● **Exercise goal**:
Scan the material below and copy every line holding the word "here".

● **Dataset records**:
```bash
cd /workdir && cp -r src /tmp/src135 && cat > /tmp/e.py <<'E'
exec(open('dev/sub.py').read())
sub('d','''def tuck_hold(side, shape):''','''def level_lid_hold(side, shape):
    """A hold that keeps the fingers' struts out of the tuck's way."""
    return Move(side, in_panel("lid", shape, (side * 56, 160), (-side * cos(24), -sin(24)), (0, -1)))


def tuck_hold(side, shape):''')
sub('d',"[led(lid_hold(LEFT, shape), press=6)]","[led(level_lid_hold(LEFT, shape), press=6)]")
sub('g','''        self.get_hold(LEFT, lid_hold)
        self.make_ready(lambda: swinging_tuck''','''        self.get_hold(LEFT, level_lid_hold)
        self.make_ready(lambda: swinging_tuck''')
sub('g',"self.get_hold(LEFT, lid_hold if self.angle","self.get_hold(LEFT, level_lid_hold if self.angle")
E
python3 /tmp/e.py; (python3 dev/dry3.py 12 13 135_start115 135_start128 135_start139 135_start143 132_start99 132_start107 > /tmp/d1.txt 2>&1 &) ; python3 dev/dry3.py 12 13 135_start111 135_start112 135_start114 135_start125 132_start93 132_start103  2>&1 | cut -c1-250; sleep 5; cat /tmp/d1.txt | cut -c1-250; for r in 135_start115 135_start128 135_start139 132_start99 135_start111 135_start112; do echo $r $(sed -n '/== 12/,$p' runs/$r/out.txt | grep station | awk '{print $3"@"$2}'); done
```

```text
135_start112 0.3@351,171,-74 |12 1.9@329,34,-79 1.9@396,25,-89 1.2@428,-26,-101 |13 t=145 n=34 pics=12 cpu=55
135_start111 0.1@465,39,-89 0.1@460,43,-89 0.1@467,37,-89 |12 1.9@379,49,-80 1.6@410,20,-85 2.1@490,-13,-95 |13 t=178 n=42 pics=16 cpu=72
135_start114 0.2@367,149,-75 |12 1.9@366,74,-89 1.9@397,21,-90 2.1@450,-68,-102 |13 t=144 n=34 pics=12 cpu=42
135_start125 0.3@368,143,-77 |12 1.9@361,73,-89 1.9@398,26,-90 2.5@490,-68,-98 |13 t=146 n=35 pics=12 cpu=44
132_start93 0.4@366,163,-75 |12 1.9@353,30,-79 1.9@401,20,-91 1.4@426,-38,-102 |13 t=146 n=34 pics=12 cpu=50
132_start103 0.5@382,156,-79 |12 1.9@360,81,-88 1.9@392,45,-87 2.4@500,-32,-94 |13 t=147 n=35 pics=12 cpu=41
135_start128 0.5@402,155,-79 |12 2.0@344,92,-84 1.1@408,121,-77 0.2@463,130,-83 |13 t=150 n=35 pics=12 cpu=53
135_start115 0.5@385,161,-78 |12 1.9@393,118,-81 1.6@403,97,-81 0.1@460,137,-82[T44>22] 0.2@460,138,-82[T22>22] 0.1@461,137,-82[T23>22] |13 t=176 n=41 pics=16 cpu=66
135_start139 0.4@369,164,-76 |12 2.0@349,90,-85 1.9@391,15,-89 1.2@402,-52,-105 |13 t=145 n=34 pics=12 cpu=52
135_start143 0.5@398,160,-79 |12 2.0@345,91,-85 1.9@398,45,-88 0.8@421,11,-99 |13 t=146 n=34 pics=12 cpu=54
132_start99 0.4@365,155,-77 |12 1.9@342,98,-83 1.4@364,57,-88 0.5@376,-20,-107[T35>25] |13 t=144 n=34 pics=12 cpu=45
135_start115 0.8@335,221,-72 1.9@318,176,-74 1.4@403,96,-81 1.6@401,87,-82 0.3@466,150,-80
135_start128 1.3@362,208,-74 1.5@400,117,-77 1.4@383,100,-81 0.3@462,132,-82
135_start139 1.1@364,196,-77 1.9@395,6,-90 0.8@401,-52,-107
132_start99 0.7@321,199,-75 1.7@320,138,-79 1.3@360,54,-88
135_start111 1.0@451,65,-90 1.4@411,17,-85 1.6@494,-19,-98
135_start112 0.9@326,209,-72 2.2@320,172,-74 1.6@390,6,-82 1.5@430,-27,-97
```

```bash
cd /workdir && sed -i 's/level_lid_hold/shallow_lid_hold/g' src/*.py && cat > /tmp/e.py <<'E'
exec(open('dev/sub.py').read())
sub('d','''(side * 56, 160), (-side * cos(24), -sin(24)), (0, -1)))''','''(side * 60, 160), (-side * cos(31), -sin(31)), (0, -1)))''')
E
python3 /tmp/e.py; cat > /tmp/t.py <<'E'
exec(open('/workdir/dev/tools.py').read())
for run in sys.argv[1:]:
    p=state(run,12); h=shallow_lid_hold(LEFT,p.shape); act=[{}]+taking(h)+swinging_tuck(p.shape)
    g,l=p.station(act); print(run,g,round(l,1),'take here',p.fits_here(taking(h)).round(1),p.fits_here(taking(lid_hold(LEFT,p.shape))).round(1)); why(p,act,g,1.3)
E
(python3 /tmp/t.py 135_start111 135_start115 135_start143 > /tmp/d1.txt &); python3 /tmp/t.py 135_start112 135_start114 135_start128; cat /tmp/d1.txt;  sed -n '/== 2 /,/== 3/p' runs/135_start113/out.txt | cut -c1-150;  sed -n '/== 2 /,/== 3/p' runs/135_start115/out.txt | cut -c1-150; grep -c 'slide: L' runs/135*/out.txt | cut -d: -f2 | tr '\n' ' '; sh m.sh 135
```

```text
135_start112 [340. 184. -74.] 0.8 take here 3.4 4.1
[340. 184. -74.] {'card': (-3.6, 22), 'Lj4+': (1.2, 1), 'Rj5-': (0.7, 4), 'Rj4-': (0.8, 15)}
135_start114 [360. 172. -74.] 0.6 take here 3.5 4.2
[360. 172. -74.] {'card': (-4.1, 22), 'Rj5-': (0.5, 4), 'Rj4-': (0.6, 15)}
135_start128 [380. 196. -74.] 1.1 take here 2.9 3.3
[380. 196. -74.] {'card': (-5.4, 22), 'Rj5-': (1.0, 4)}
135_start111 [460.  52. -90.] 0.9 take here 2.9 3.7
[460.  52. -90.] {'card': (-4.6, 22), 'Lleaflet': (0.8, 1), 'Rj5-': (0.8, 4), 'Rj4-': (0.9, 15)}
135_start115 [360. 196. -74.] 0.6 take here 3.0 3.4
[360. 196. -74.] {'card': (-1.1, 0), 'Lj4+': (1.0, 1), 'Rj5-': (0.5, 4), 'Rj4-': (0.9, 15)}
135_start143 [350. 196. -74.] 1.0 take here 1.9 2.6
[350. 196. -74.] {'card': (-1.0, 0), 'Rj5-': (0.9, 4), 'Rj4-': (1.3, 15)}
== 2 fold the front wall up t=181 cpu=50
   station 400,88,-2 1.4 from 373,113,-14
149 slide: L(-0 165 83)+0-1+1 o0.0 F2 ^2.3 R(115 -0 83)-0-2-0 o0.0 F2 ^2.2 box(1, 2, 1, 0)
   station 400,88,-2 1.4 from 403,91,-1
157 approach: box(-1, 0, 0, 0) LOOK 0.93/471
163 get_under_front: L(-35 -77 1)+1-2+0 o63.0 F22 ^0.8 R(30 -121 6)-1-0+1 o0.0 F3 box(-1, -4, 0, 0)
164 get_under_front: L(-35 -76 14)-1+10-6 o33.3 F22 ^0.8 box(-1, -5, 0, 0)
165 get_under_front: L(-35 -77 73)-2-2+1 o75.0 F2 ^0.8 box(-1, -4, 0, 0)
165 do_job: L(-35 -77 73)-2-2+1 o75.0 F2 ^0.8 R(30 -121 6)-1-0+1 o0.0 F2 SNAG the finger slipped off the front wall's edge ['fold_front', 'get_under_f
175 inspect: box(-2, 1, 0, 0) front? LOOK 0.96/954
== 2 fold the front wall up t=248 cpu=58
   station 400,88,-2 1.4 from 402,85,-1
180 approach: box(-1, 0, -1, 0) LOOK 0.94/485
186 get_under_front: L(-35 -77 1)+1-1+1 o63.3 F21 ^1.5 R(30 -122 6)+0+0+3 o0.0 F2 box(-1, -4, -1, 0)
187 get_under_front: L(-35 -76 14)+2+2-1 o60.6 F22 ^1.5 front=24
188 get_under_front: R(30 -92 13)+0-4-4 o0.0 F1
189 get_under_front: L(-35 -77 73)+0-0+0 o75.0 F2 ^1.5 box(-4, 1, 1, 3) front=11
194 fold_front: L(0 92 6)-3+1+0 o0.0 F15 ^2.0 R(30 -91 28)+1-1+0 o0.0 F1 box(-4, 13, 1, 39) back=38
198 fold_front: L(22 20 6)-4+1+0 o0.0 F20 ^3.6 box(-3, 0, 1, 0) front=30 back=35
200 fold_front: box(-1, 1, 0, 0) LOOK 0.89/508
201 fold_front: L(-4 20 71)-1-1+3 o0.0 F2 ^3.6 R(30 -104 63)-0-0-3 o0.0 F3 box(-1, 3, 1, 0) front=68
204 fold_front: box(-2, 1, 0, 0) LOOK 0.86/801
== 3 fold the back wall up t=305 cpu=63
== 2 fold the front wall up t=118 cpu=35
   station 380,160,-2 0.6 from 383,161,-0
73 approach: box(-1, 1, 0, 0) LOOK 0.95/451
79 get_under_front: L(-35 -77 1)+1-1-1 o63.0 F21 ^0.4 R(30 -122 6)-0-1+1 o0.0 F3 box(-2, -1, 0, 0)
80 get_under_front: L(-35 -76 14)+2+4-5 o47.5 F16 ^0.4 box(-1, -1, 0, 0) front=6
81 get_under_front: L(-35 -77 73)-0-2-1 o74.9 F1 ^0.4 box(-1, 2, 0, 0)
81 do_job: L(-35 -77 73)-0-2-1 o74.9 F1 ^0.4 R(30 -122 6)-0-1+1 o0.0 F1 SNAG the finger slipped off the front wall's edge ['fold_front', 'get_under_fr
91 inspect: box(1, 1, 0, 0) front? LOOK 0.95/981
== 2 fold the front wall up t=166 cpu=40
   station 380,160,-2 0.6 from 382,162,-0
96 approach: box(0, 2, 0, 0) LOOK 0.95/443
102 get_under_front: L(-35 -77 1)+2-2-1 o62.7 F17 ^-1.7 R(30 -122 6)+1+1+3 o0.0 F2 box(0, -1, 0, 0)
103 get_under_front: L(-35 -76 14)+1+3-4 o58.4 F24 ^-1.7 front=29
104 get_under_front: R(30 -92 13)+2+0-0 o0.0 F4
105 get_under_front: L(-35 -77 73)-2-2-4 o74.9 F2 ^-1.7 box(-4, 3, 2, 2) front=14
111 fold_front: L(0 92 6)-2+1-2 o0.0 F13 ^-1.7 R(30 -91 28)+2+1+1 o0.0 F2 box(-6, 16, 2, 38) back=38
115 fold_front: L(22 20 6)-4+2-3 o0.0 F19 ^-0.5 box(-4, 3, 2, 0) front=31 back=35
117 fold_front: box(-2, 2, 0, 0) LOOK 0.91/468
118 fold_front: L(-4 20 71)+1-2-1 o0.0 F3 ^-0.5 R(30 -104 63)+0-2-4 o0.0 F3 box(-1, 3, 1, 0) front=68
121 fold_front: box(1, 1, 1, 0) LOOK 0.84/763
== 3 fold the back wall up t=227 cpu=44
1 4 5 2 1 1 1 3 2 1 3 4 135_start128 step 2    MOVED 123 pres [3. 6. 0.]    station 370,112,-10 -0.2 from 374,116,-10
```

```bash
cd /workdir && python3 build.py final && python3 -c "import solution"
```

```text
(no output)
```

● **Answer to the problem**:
    g,l=p.station(act); print(run,g,round(l,1),'take here',p.fits_here(taking(h)).round(1),p.fits_here(taking(lid_hold(LEFT,p.shape))).round(1)); why(p,act,g,1.3)
135_start112 [340. 184. -74.] 0.8 take here 3.4 4.1
135_start114 [360. 172. -74.] 0.6 take here 3.5 4.2
135_start128 [380. 196. -74.] 1.1 take here 2.9 3.3
135_start111 [460.  52. -90.] 0.9 take here 2.9 3.7
135_start115 [360. 196. -74.] 0.6 take here 3.0 3.4
135_start143 [350. 196. -74.] 1.0 take here 1.9 2.6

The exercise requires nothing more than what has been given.